Rachel Reeves yesterday in her speech set out reasons for her poor performance. She is still claiming the problems stem from her inheritance, but she took over with 4% unemployment, now 4.8%, with 2% inflation, now 3.8% and a faster growing economy in the first half of 2024 than since. Most commentators see the damage was done by the run up to her first budget, hitting confidence by threatening all sorts of taxes, followed by a tax raising budget. Targeting extra tax on rich people, on companies, on small businesses , farms and above all on employing people was a sure fire way to undermine confidence, reduce new jobs and lead to closures of plants and shops and loss of jobs.
Food prices surged as shops struggled to meet the new higher wage and property bills. Energy prices surged as Mr Miliband’s enforced transition turned out to be dearer, not cheaper. Jobs dried up, and many young people now languish on benefits, unable to get their first foot on the employment ladder.
She says the poor rate of productivity growth is not a puzzle. I agree with that. She says it stems from years of underinvestment, Brexit paperwork and austerity economics. Wrong on all counts. The public sector collapse of productivity from covid was not owing to too little public sector investment, but to bad management. Just look at the wasted investment into the Post office and NHS computers, and into HS2. Our trade went up, not down after Brexit, with soaring services trade helping boost our economy. Far from 2019-24 being years of public sector austerity they were years of large increases in public spending and public recruitment, which lay behind the falls in productivity as too many people achieved too little extra.

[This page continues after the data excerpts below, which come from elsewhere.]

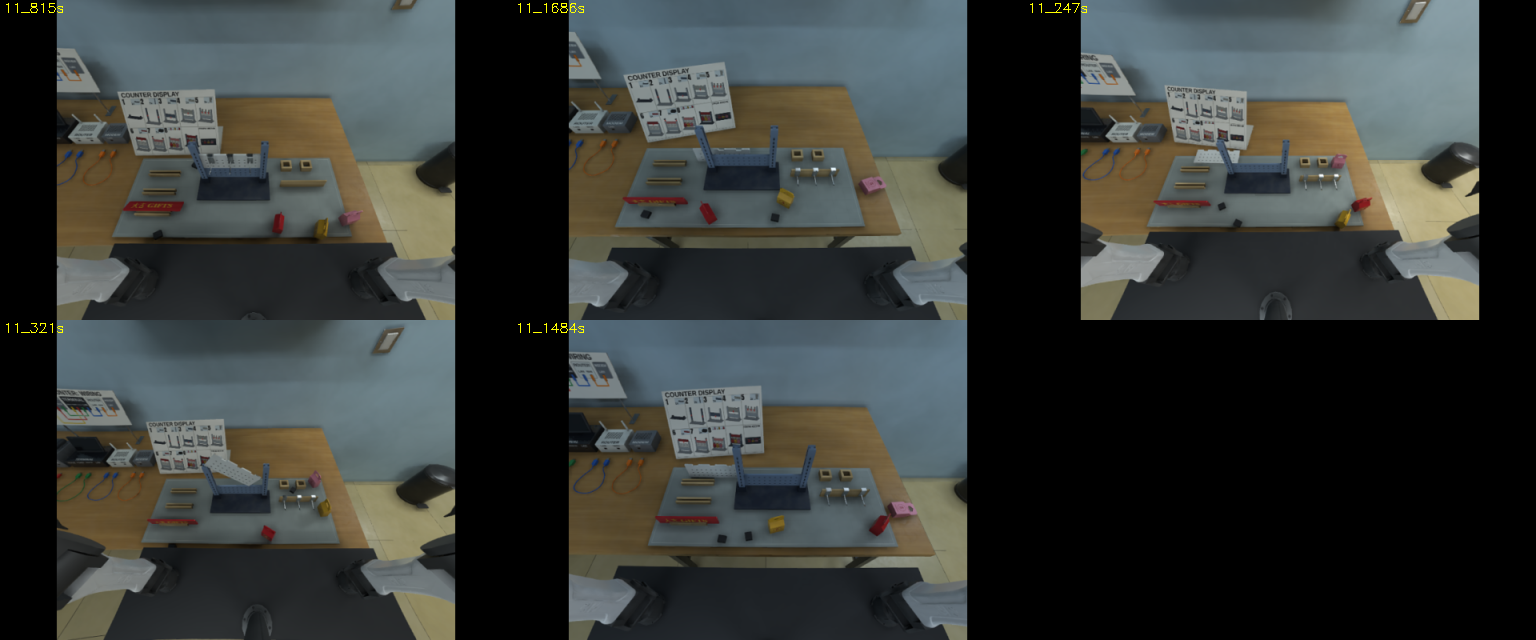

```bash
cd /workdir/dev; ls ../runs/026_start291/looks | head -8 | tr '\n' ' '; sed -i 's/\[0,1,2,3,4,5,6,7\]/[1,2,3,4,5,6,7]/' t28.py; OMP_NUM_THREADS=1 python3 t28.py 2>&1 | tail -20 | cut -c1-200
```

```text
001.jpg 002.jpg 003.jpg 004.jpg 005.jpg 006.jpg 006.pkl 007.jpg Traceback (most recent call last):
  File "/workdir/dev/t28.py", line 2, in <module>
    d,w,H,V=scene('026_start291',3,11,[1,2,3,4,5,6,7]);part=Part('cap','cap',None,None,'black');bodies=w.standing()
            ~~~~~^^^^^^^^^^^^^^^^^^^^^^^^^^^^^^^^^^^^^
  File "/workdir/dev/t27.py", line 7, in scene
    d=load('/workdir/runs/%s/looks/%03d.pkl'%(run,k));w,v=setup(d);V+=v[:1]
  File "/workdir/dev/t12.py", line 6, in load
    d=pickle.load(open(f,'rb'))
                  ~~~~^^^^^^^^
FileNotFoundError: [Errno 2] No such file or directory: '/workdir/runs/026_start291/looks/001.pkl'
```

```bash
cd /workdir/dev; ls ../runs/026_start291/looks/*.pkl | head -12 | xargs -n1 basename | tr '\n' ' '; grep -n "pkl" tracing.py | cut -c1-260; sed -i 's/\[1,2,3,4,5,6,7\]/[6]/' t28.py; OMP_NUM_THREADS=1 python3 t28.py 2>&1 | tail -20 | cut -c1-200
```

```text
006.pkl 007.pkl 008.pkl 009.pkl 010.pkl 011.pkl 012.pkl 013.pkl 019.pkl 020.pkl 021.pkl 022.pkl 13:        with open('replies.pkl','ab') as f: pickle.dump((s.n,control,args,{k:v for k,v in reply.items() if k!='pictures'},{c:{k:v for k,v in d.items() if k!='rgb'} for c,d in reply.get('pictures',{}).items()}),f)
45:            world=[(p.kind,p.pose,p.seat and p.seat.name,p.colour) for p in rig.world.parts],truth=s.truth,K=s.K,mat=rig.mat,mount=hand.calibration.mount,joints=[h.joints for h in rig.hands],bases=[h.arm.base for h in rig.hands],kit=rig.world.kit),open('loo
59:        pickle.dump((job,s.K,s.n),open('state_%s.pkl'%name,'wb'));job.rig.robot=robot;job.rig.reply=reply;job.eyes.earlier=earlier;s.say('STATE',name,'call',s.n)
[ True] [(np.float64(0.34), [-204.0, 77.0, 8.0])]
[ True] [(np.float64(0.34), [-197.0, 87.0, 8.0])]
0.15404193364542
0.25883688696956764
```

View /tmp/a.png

So why is the productivity slowdown no puzzle? Because it results from the UK’s mad dear energy policy, closing high energy using factories and shutting down our highly productive oil and gas industry prematurely. It is because the public sector has greatly expanded its employee numbers and spending levels without delivering more service. This started after covid under the previous government and was clearly visible when Labour took over. Instead of demanding better public sector productivity they made the problem worse. They recruited more and boosted pay considerably without requiring smarter working. They intensified the closures of oil and gas, preventing any new wells being drilled or new investment being put in. They pushed up energy prices more in a dash to introduce more high cost renewables. The rate of factory closures speeded up. The ever higher energy taxation drove two oil refineries to close and two big olefins petrochemical plants to shut. No wonder productivity struggles as these are the capital intensive businesses that boost the national average productivity figure. People who serve in bars and restaurants work hard and are much needed but their labour productivity, the amount of revenue they earn for their business, is much lower than the revenue earned by the oil production worker or the refinery staff in very automated settings.
To get the UK back on the road to higher productivity, faster growth and higher living standards we need lower energy prices to price industry back into world markets from a Uk base. We need lower total public spending and borrowing to start to bring our very high long term interest rates down. Rachel Reeves drove those up well above Truss levels in her first year by spending too much. She is wrong to say our high rates are the result of international markets. Our rates have gone higher than others thanks to a very bad budget. She recognises the need to get more people into work to cut the benefit the bill the right way. The trouble is without other spending reductions and some tax cuts on investment and business she will not get all the jobs it needs to bring that about.
She needs to redouble efforts to help the public sector work smarter. Bonuses need to be aligned to doing things better and cheaper. There needs to be an immediate staff freeze on all external recruitment apart from uniformed staff, medics and teachers. That way the organisations can slim as people leave, amalgamating roles and promoting existing staff into more rewarding and demanding positions.